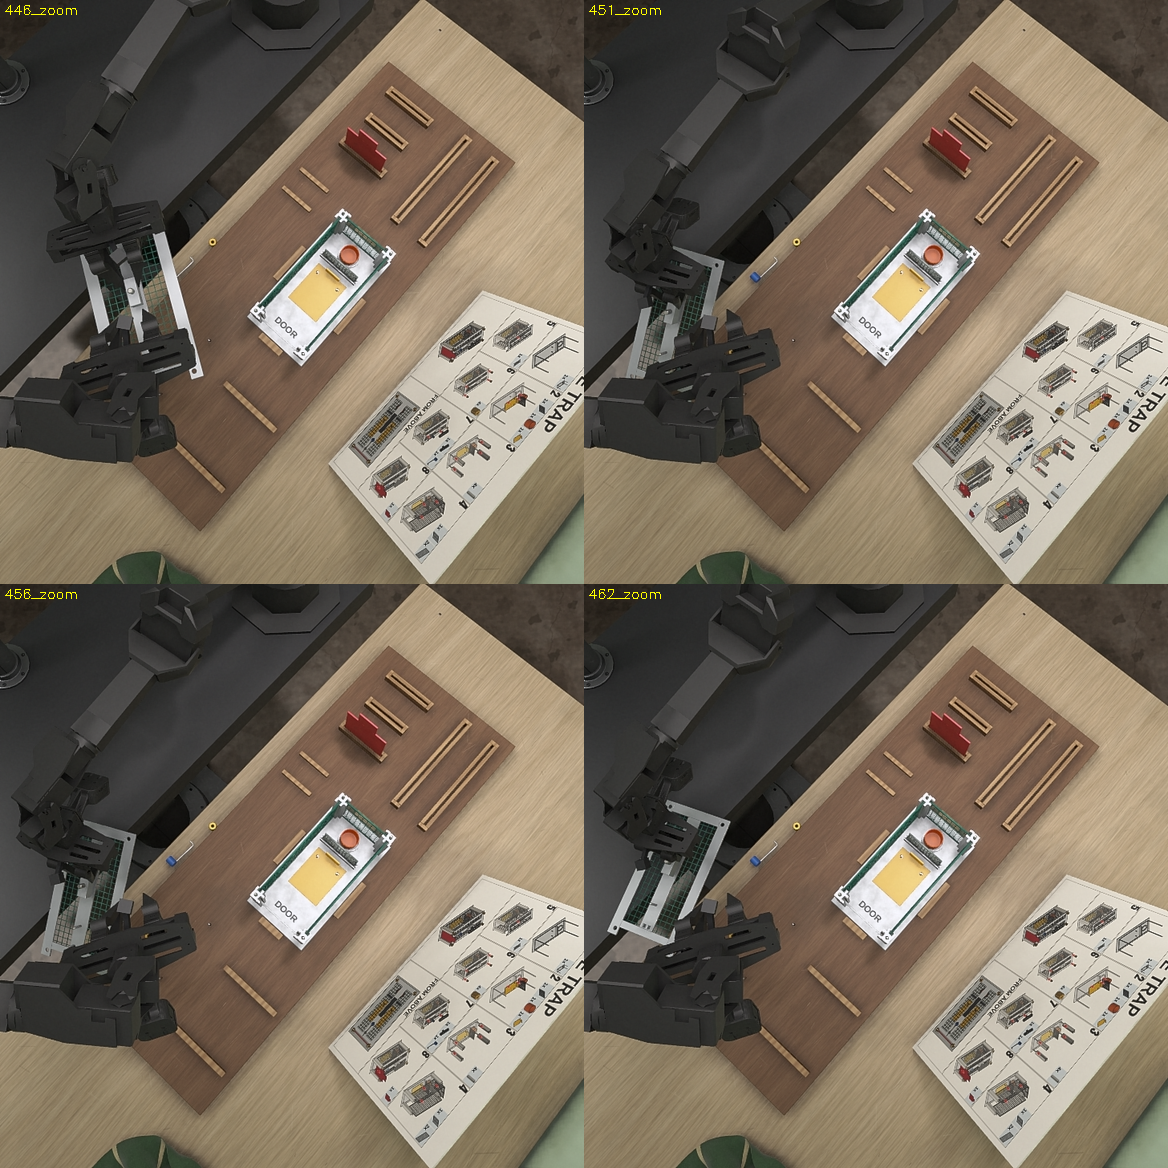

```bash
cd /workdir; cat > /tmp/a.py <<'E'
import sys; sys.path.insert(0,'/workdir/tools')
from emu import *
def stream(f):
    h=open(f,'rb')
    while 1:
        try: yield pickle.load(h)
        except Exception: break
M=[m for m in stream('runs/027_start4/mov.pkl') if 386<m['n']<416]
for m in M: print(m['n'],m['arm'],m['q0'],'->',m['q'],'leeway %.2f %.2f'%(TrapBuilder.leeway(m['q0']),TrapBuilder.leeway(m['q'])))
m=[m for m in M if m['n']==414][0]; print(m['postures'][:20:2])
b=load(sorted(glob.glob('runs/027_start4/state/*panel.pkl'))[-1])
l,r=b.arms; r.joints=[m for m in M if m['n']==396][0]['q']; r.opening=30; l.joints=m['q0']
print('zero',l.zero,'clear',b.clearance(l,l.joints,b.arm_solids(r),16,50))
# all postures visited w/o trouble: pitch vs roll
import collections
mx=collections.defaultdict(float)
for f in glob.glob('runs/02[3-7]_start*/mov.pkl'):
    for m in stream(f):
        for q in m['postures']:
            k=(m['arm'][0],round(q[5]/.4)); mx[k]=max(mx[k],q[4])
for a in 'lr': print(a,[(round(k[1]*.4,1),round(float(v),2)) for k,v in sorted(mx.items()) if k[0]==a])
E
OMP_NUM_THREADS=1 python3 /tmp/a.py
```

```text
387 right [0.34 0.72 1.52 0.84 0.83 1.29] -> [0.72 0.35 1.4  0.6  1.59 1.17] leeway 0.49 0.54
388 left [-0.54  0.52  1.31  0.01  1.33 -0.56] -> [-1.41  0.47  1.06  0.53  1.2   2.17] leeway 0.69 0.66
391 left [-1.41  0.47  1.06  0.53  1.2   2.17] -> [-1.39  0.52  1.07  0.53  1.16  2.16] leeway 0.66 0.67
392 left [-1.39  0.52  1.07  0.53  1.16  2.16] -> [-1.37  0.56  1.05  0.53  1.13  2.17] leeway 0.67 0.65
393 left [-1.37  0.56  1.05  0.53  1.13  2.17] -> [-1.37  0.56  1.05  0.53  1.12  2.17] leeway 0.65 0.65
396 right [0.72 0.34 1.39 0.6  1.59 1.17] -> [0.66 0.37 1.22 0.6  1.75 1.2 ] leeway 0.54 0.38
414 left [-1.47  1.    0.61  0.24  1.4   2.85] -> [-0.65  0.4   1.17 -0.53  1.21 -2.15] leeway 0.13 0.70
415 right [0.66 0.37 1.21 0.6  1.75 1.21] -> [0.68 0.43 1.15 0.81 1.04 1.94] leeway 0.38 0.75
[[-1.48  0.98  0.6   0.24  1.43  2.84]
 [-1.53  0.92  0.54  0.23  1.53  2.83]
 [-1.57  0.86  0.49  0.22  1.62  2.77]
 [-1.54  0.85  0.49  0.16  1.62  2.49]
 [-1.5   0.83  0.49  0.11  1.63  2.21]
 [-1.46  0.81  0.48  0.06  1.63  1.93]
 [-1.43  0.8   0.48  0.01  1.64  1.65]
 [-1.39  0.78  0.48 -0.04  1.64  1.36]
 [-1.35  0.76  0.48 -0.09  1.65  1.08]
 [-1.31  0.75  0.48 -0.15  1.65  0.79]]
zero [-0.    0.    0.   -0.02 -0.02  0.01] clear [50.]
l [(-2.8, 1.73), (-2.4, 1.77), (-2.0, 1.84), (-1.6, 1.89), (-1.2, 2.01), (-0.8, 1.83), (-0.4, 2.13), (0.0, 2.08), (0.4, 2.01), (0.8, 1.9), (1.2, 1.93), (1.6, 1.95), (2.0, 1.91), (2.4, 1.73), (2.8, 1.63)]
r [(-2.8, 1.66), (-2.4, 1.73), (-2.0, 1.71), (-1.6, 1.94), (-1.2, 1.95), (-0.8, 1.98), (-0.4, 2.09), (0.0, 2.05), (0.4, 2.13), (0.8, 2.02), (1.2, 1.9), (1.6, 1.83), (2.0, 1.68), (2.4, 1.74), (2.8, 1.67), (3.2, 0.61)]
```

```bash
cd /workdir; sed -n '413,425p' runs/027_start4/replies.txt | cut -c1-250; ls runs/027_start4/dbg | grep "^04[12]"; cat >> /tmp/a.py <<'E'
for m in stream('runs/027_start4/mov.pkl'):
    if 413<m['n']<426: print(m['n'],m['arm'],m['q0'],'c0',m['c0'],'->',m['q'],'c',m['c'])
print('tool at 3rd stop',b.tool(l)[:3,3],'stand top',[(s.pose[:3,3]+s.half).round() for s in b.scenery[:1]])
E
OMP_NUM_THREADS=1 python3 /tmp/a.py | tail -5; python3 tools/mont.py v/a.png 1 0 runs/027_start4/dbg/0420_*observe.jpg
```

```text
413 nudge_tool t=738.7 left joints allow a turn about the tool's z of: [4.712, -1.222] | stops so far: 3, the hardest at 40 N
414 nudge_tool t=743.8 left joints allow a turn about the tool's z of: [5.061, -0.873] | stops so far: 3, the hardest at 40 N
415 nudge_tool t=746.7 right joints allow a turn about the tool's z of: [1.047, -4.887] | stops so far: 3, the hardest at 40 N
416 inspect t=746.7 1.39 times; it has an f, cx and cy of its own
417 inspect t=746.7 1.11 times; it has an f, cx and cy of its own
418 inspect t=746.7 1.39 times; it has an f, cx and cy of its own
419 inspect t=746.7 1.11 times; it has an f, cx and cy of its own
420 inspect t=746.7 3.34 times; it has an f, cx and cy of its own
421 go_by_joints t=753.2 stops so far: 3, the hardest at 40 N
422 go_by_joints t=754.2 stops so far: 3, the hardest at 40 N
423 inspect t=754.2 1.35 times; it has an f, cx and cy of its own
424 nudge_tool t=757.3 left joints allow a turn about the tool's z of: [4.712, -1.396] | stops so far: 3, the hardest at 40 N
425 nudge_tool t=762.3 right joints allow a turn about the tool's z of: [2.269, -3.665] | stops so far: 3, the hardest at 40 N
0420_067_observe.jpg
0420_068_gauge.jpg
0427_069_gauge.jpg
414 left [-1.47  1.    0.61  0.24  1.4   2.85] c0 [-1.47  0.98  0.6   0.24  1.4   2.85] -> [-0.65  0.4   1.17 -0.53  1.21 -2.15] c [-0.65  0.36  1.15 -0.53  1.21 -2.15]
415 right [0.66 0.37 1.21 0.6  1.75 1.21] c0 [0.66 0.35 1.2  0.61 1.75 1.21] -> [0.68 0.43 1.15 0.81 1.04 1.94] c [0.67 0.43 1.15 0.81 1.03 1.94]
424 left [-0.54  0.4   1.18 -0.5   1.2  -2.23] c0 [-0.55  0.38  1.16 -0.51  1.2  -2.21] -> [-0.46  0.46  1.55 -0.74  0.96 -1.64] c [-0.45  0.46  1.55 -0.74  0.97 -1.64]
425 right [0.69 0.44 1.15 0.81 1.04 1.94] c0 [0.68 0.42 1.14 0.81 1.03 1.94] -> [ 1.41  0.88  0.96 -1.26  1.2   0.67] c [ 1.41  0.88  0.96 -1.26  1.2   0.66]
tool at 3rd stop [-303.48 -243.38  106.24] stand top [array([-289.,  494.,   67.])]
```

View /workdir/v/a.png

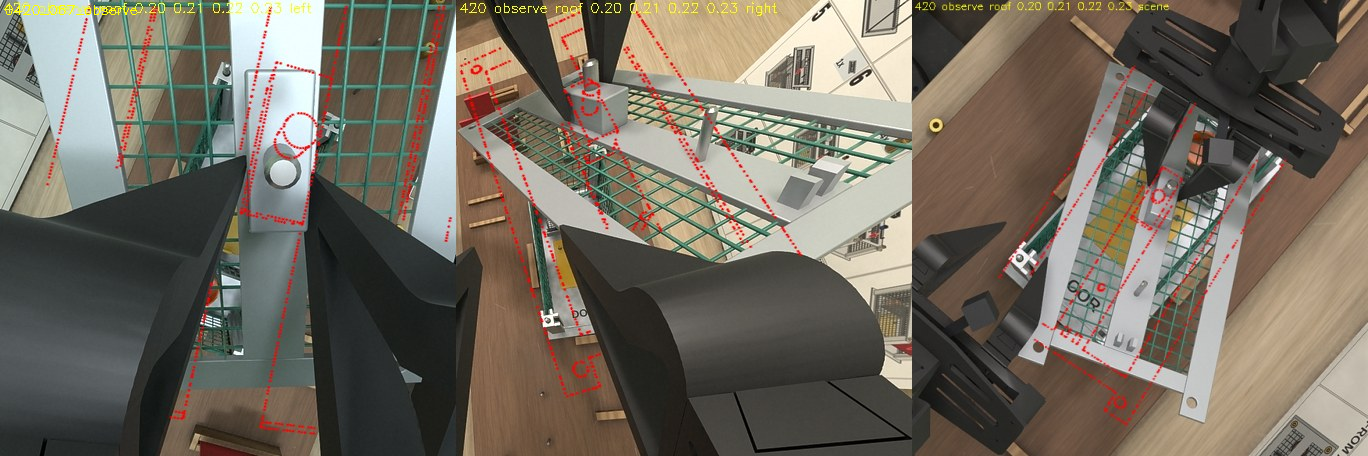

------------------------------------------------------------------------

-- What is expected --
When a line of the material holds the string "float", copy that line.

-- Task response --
mx=collections.defaultdict(float)
for a in 'lr': print(a,[(round(k[1]*.4,1),round(float(v),2)) for k,v in sorted(mx.items()) if k[0]==a])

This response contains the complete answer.